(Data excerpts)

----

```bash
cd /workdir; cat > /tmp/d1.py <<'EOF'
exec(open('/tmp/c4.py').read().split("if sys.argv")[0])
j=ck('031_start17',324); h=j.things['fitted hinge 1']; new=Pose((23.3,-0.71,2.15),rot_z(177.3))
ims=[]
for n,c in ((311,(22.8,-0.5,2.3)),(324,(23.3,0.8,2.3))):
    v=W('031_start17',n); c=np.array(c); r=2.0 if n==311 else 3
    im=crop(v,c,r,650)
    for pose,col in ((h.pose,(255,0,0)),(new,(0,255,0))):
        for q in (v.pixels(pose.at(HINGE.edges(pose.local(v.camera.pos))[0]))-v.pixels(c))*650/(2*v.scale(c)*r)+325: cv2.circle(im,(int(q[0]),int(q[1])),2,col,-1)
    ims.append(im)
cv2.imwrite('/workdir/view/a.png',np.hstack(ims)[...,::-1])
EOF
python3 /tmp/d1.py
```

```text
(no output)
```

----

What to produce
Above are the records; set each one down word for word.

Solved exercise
```bash
cd /workdir; cat > /tmp/d1.py <<'EOF'
exec(open('/tmp/c4.py').read().split("if sys.argv")[0])
j=ck('031_start17',324); h=j.things['fitted hinge 1']; new=Pose((23.3,-0.71,2.15),rot_z(177.3))
ims=[]
for n,c in ((311,(22.8,-0.5,2.3)),(324,(23.3,0.8,2.3))):
    v=W('031_start17',n); c=np.array(c); r=2.0 if n==311 else 3
    im=crop(v,c,r,650)
    for pose,col in ((h.pose,(255,0,0)),(new,(0,255,0))):
        for q in (v.pixels(pose.at(HINGE.edges(pose.local(v.camera.pos))[0]))-v.pixels(c))*650/(2*v.scale(c)*r)+325: cv2.circle(im,(int(q[0]),int(q[1])),2,col,-1)
    ims.append(im)
cv2.imwrite('/workdir/view/a.png',np.hstack(ims)[...,::-1])
EOF
python3 /tmp/d1.py
```

```text
(no output)
```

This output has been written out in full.